Em pano de fundo para esta crise no sector petrolífero, uma das mais graves em várias décadas, está um veneno poderoso composto por três elementos, a pandemia da Covid-19 e a subsequente crise económica mundial, a guerra de preços entre os dois gigantes do crude planetários, a Rússia e a Arábia Saudita, antigos sócios na OPEP+, e ainda o quase atingir do limite máximo da capacidade de armazenamento, as reservas estratégicas, da matéria-prima, por parte das grandes economias mundiais, aproveitando este período de barril barato, o mais barato em quase duas décadas, como sucedeu, por exemplo, a 01 de Abril, quando chegou aos 24 USD.
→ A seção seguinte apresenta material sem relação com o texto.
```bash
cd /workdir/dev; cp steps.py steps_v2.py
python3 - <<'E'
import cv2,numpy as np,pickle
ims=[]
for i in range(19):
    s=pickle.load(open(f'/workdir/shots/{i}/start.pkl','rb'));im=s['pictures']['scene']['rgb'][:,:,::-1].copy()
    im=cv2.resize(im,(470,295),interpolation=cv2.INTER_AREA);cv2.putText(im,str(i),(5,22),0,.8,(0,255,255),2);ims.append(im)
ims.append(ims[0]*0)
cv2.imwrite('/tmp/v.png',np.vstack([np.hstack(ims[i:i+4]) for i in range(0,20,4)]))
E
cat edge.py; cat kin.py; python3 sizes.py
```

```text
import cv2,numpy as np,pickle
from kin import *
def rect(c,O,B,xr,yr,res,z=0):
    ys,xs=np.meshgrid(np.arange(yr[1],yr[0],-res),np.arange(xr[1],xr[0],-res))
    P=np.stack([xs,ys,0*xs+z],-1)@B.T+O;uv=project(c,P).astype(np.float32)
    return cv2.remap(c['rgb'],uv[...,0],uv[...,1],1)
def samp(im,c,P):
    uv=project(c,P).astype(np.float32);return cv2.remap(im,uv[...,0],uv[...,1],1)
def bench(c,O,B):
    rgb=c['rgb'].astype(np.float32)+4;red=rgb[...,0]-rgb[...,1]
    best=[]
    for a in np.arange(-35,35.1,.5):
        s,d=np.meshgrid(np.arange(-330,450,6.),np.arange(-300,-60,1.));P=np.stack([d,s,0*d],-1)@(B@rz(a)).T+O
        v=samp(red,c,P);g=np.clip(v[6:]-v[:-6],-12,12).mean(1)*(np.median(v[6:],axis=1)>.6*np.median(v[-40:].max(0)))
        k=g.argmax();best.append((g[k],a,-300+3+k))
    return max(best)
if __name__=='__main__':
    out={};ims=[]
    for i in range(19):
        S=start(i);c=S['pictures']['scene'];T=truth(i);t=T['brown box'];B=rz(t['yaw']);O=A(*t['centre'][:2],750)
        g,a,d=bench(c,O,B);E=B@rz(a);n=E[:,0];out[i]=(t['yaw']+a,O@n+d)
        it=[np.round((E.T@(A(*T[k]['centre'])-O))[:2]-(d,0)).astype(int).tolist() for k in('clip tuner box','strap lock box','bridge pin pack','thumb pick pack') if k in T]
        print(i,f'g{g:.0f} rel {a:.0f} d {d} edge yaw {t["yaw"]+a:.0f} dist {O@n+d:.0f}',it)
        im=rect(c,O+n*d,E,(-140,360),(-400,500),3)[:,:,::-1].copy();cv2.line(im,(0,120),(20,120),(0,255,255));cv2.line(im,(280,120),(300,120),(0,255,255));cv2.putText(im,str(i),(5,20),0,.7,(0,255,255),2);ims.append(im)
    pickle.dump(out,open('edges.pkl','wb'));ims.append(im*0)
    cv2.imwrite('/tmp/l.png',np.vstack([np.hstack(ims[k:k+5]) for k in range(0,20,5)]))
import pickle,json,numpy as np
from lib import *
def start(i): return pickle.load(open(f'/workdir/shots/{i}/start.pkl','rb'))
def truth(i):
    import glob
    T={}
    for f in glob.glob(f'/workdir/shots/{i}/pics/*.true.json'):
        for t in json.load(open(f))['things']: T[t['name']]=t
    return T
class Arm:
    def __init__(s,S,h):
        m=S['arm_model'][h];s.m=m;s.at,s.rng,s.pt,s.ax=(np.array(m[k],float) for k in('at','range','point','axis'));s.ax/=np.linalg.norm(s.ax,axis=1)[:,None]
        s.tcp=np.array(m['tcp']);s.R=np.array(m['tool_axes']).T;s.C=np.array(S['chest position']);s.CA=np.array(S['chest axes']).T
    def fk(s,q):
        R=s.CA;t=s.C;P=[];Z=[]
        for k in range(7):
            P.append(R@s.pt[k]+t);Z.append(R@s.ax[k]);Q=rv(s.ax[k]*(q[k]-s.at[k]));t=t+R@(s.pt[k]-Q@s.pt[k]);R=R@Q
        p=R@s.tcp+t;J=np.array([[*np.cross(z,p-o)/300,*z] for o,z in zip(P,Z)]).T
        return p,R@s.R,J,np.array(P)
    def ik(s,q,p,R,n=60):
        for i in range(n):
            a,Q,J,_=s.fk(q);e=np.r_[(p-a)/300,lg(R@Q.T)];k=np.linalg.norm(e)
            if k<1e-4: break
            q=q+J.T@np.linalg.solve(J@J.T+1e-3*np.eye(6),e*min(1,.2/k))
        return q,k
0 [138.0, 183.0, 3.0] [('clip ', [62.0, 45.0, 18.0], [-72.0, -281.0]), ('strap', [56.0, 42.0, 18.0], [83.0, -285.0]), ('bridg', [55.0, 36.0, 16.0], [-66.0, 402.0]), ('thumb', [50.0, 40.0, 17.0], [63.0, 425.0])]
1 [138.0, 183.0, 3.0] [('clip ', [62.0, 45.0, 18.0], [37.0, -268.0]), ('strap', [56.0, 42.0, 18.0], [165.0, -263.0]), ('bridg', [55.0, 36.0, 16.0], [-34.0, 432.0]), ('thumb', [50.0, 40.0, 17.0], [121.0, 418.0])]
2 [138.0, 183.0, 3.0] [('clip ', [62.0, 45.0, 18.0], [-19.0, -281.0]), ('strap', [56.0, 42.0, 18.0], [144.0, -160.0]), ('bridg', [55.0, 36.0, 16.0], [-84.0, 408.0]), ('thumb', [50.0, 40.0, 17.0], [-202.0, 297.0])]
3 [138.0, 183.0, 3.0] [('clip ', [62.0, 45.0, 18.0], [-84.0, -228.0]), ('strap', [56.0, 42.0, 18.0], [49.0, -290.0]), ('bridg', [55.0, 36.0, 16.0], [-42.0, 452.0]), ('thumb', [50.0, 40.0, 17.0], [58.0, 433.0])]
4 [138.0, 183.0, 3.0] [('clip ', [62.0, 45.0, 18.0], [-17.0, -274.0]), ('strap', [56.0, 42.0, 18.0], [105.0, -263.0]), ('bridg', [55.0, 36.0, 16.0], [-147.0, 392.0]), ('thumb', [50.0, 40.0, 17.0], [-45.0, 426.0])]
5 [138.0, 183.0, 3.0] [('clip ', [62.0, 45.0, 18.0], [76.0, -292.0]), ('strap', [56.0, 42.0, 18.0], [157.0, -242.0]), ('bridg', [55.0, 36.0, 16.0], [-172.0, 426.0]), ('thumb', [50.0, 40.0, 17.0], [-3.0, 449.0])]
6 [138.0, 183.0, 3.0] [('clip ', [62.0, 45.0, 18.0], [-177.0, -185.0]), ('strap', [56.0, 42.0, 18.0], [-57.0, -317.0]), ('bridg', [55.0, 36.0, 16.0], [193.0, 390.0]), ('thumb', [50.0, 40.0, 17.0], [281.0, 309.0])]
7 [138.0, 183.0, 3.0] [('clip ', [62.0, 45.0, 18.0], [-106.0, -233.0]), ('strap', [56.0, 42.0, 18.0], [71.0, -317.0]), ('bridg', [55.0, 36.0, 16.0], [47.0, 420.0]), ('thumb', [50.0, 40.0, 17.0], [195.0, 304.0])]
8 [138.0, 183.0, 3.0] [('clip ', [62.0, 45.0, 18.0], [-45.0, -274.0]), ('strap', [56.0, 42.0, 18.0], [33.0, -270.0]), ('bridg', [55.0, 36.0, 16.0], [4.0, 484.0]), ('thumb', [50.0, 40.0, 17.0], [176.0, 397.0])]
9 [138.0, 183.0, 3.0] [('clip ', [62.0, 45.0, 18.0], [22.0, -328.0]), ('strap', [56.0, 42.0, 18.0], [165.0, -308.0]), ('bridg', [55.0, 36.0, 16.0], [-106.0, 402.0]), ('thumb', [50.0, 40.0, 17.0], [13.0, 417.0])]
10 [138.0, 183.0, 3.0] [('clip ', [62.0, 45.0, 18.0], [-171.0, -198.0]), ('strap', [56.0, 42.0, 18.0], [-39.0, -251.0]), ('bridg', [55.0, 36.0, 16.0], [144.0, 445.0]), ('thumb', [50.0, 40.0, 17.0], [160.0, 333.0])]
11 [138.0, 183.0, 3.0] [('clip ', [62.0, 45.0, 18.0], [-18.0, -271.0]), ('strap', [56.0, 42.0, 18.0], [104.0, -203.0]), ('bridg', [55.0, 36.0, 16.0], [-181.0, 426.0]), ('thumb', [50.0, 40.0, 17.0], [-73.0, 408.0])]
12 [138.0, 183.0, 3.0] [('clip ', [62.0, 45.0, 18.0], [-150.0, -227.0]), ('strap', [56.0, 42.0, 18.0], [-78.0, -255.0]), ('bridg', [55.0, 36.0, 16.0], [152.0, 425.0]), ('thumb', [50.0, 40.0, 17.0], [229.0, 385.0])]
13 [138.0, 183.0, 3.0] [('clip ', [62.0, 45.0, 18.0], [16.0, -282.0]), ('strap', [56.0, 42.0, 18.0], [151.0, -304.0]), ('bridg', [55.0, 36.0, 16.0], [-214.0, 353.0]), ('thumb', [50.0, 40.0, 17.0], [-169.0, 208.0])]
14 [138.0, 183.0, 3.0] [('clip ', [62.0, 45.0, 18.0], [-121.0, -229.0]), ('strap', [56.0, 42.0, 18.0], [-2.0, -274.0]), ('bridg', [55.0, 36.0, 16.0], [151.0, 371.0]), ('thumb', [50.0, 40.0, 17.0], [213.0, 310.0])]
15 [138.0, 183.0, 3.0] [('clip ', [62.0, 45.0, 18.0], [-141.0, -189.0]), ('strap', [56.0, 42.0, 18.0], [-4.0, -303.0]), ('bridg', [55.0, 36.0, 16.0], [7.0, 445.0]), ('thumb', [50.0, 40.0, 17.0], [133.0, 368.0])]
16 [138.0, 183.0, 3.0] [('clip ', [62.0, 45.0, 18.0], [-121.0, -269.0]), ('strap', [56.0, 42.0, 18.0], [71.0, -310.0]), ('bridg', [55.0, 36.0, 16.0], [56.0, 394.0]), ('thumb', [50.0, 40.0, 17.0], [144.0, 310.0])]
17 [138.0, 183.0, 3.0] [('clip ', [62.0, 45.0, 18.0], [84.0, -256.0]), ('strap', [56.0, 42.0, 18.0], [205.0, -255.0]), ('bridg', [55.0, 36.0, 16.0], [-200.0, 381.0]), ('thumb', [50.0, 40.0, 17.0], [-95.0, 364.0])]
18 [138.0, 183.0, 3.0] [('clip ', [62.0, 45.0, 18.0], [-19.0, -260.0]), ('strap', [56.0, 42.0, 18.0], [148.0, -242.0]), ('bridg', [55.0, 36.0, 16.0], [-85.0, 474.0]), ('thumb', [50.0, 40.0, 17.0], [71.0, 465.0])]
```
Mas, foi a partir desse ponto baixo que tudo começou a mudar, entre quinta e sexta-feira da passada semana, com as notícias sobre, primeiro o envolvimento do Presidente dos EUA, Donald Trump, anunciado que estava em conversas com os seus homólogos russo, Vladimir Putin, e o Rei Salman, da Arábia Saudita, no sentido de fazerem um acordo para cortar até 15 milhões de barris por dia (mbpd).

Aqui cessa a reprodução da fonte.